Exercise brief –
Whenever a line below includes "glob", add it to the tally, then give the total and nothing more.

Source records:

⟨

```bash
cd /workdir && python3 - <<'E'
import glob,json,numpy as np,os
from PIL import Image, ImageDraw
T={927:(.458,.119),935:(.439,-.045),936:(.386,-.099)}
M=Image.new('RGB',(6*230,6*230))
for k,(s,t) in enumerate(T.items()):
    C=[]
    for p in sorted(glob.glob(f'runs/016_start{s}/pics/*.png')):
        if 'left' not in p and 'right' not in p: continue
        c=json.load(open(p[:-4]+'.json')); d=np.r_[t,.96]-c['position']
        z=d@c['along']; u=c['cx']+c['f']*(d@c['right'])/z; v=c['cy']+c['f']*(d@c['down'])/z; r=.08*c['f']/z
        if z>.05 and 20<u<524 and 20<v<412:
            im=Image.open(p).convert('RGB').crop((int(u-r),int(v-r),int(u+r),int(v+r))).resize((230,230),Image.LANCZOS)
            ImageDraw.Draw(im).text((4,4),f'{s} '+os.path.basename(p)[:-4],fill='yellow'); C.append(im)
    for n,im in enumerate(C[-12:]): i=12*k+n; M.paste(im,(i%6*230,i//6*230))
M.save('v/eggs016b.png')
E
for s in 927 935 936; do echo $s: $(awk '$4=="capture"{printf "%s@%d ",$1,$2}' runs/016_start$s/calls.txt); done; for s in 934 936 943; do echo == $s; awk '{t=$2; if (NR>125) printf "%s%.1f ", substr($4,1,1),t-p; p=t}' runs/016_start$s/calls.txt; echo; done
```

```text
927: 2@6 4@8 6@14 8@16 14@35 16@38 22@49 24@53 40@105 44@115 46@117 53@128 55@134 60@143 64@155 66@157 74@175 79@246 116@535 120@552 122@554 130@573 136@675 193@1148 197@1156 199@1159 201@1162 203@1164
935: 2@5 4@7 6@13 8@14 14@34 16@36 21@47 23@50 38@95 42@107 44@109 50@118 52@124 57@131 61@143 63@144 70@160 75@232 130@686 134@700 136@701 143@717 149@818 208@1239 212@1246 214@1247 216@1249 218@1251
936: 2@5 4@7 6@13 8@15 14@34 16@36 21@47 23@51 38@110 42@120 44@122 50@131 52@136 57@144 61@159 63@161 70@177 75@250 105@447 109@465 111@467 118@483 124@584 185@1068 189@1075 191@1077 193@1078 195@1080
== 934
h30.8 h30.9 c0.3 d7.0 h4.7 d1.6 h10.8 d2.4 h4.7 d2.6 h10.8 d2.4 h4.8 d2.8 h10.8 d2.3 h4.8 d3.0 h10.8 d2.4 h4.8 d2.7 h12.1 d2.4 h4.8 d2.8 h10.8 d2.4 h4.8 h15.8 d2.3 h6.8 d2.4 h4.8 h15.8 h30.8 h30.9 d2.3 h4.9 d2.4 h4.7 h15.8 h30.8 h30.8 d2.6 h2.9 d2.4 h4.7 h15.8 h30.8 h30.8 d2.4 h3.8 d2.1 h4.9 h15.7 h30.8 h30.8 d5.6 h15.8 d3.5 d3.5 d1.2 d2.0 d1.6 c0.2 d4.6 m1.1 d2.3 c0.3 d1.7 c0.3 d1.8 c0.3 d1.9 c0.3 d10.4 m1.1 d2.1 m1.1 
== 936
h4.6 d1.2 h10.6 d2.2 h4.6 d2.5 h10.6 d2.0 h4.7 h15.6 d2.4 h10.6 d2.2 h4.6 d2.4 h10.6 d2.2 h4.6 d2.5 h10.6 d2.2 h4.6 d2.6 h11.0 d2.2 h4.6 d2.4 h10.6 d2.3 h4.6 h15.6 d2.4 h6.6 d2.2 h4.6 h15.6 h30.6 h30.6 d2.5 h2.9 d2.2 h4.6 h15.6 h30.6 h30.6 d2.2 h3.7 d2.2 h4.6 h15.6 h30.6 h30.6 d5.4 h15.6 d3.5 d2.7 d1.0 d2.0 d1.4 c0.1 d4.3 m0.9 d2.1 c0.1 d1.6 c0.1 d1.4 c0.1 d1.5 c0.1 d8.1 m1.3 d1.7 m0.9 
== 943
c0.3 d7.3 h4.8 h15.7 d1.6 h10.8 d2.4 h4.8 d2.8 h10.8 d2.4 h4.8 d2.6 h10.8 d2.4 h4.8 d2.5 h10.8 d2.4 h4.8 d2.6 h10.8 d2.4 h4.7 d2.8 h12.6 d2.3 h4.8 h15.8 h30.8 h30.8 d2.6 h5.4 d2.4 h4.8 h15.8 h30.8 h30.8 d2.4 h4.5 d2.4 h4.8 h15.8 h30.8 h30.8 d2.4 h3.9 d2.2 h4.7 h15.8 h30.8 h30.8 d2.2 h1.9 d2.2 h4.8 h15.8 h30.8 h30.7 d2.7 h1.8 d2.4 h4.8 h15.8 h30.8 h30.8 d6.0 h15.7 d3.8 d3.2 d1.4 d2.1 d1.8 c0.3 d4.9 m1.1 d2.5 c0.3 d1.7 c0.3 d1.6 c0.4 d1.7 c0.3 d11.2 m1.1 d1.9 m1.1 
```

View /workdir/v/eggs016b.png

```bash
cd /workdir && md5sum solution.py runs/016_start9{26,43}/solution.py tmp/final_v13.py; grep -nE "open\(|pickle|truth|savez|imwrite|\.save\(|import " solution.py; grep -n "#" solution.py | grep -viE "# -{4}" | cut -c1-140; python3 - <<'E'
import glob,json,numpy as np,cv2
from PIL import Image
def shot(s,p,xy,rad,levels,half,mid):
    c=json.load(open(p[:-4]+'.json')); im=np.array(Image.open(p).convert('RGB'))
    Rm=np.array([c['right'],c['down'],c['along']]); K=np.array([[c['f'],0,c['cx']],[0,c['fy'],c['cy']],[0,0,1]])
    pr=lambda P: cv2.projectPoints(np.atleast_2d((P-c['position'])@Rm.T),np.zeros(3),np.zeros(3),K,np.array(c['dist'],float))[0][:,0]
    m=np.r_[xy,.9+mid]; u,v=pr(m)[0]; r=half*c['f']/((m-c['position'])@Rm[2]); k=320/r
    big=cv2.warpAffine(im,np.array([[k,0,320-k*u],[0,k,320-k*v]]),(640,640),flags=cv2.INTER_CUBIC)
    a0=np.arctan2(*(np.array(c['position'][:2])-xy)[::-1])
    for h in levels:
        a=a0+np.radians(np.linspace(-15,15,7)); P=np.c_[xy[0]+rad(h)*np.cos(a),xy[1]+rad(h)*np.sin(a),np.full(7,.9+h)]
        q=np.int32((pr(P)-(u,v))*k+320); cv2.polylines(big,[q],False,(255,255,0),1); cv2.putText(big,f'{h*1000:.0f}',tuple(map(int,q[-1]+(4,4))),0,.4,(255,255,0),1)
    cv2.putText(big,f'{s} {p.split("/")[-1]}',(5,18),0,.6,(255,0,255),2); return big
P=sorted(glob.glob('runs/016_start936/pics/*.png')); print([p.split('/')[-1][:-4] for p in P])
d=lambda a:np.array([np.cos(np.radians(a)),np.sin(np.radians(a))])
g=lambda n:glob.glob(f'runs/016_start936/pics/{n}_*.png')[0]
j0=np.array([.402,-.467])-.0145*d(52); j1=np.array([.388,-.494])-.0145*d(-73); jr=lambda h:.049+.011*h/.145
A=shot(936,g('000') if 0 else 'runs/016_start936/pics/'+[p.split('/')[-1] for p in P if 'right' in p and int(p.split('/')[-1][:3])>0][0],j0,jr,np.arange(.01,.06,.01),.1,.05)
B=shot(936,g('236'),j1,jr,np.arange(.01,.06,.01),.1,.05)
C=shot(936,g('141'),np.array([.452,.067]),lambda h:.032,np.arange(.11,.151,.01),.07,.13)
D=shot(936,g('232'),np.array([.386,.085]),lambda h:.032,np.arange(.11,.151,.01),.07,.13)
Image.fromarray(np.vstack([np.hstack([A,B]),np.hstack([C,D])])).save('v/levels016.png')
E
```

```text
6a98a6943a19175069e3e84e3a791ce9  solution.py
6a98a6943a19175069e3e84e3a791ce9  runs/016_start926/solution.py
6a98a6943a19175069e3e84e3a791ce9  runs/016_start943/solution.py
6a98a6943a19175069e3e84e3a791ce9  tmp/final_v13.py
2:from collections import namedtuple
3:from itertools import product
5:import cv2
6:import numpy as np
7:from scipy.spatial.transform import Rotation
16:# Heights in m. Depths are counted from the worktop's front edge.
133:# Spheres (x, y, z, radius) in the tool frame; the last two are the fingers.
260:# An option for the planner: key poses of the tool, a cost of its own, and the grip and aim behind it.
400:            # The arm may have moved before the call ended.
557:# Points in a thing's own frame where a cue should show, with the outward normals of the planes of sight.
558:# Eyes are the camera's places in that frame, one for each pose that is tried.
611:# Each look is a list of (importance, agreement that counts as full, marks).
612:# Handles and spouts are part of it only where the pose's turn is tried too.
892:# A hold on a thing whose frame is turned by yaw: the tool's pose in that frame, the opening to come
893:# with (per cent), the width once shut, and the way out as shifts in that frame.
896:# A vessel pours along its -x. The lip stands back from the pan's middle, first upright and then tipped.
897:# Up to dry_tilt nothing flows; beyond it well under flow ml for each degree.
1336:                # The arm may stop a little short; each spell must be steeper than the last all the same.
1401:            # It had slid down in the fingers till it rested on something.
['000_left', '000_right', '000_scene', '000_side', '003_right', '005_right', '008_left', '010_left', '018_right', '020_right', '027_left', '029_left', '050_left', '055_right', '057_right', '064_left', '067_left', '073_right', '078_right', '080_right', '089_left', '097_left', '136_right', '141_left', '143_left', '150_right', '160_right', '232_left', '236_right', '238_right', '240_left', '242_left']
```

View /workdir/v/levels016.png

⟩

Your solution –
5